Children in care

Many problems afflict our poor country: problems such as the Pademic, the climate emergency, and the ever more threatening voices of grievance-groups unable to forgive historic injustices.

But what may well turn out to be the most ominous of all was highlighted last week when a report commissioned by councils in England predicted that the number of children in care would rise to 100,000 by 2025. Nor is the problem confined to England. Already there are 15,000 children in care in Scotland: a higher proportion than England, which has ten times our population. And just as the problem is not confined to England, neither is it confined to the Scottish mainland. It is among ourselves, right here in the Western Isles.

The immediate response to the report was concern over the strain on council budgets but, that, surely, is the least part of the problem. The real concern is the human misery behind the statistics. The number of children in care is rising because the number of dysfunctional families and broken homes is rising; and the impact on children is horrendous.

There are, clearly, situations where there is no alternative to having the child taken into care, but despite the best efforts of hard-pressed staff, life in care means that all your companions are from dysfunctional families and carry with them all the resentments and behavioural problems that such a background brings with it. This cannot but cast a deep shadow over a child’s future, and to see just how deep, you have only to note how often the background reports called for by sheriffs contain the words, ‘Put into care as a child.’

Why do families break up? In the most glaring cases it is because of an abusive parent, usually a father, whose violence finally drives the mother to seek shelter for herself and her children elsewhere. That is her absolute right. No woman is bound, even by marriage vows, to endure life-long abuse from a husband or partner.

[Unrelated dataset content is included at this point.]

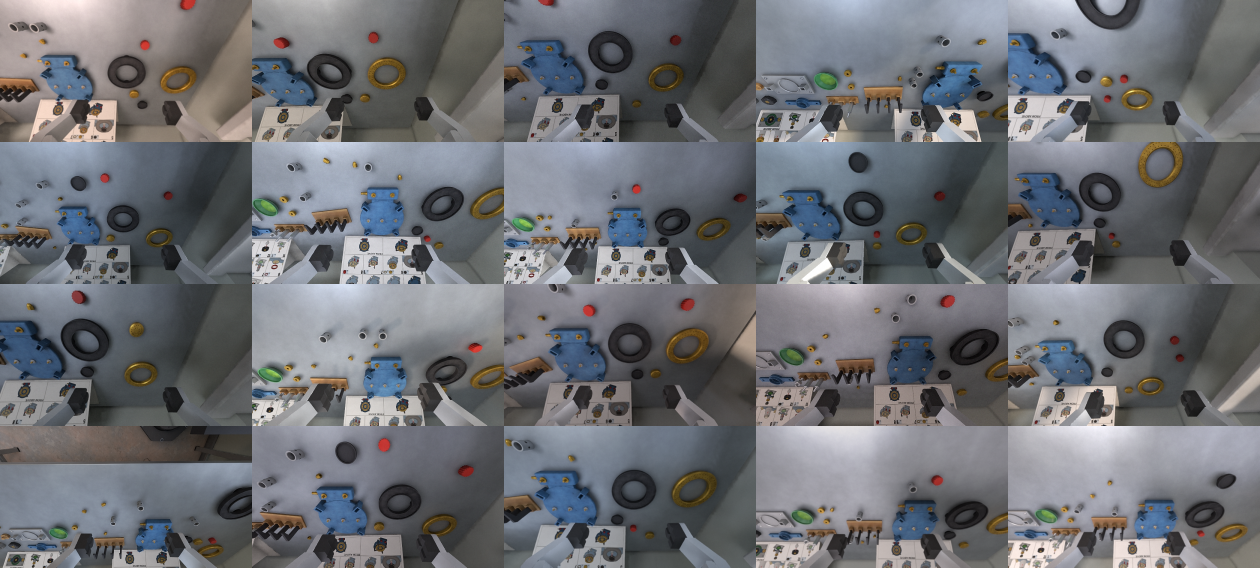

But sometimes the break-up of families is due to policies introduced by government itself. The clearest instance of this is ‘easy divorce.’ Every government from Moses to the present day has had to enact divorce laws of one kind or another, because what were once loving relationship sometimes become toxic, and society has to make sure that women and children are protected from the fall-out. The hardness of the human heart means there must be some provision for divorce, but it also means that it cannot be allowed on frivolous grounds.

At least one ancient Jewish Rabbi is said to have sanctioned divorce on the ground that the wife burnt the soup. We haven’t quite reached that point, but we have reached the point where parliament has sanctioned no-blame divorce. Once, you had to prove infidelity, wilful desertion, or cruelty. Now, if one partner wishes the marriage dissolved, he or she has only to be patient, a court will grant their request, and the state will declare the marriage dissolved; and then someone will have to explain it to the children.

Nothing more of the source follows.